Take any of the above ingredients and sprinkle them over corn chips and bake in the oven until cheese is melted. Kids especially enjoy making and eating nachos.
This is one of my favorite recipes to make with black beans. I always prefer to make beans from dried, but canned beans are good too.
You can use other beans for this recipe too.
- Purée beans and some of the bean liquid/water with olive oil, a couple garlic cloves (roast the garlic for a different flavor), salt, pepper, and whatever spices/seasonings you have on hand. Chili powder works well. As do cumin, coriander, and oregano.

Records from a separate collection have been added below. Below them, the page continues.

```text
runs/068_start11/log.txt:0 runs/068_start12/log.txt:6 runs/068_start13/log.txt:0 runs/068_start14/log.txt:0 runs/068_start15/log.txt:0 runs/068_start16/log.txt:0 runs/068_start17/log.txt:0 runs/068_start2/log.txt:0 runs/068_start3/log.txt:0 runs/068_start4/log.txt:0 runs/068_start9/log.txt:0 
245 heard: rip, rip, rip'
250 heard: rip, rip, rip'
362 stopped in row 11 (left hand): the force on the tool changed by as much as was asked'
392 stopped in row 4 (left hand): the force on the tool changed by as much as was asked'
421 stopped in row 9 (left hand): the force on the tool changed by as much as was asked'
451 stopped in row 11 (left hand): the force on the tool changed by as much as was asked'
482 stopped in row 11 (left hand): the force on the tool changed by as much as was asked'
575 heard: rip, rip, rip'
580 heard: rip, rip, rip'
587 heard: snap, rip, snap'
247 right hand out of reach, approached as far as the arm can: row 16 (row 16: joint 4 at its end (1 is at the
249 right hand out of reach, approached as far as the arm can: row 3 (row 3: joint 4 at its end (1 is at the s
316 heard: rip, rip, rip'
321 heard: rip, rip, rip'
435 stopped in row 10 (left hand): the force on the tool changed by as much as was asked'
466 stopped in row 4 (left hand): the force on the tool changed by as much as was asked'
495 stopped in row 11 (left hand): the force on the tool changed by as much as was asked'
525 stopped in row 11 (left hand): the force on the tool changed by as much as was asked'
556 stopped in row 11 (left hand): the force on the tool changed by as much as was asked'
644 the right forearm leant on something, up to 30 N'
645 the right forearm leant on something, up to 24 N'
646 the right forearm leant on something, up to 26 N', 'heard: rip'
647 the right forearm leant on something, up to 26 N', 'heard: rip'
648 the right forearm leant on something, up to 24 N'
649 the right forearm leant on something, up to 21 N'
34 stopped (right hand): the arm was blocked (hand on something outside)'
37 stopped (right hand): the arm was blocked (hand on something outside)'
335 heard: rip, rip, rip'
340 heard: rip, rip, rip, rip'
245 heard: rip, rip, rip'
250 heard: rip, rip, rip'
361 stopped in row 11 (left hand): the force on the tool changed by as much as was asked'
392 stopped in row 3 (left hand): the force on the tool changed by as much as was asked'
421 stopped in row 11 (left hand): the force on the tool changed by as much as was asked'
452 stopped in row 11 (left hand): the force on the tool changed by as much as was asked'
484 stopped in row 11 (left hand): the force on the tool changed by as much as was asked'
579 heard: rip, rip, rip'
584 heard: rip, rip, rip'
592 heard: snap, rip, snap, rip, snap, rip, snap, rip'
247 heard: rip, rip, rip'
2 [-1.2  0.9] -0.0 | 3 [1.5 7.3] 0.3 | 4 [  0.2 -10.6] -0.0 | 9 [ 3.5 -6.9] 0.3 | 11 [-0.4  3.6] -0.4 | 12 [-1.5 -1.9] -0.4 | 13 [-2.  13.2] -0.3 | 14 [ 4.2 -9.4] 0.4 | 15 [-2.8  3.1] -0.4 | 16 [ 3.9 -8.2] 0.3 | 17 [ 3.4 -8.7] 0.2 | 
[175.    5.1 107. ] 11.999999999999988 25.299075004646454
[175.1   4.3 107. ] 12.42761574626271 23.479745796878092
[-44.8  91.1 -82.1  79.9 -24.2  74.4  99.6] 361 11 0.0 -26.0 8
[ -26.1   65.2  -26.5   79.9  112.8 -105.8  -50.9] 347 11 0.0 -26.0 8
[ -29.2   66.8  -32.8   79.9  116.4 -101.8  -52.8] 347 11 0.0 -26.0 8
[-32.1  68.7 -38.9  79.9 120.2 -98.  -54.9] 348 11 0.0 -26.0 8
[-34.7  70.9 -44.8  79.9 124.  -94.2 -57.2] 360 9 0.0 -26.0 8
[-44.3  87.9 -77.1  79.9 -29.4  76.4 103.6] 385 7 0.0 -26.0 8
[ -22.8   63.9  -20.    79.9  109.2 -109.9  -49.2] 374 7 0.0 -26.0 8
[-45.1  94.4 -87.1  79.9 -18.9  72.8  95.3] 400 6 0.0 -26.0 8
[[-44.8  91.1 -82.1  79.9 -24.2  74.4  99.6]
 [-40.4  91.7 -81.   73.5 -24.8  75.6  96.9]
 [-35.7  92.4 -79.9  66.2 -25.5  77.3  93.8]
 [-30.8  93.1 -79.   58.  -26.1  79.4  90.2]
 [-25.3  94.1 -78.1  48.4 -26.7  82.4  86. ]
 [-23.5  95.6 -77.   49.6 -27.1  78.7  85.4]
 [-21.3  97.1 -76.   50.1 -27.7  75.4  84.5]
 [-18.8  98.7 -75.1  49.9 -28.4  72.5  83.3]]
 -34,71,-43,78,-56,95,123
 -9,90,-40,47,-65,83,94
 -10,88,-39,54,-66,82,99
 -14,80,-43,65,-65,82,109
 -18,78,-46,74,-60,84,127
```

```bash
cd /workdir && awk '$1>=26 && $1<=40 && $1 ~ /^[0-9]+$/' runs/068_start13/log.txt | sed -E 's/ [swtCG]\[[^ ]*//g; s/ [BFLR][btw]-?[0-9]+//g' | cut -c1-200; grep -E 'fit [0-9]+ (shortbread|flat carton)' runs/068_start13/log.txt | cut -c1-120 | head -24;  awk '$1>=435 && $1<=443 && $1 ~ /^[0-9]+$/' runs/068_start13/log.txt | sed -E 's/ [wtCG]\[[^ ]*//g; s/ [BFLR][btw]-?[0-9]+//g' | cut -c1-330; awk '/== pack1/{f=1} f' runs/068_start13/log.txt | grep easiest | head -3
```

- A delicious addition I discovered when experimenting one day, is adding a spoonful of tahini, as you would with hummus. Makes any bean purée creamier. You can also stir in a spoonful of sour cream or Crema, which is delicious too.
- Add cheese, diced tomato, salsa, diced peppers (roasted are delicious), chopped sun-dried tomatoes, etc.
- Bake in the oven until cheese is melted
- Serve with tortilla, bread, pita, sliced veggies, or corn chips
White Beans (Garbanzo Beans can be substituted here)
I think white beans are such comfort food. They’re hard to get on Isla, but if you have them:
Mix and match with what you have:
- Olive oil
- Tomatoes (fresh, roasted or sun dried)
- Over-easy or hard-boiled egg
Serve with buttered bread or toast.
As the house fills with earthy aromas of cooking beans, I feel the connectedness that cooking this time-honored food brings. A connectedness to the other homes in our global community, where beans are a necessary staple during hard times—during these times.
It’s a way of cooking together, even when we’re apart.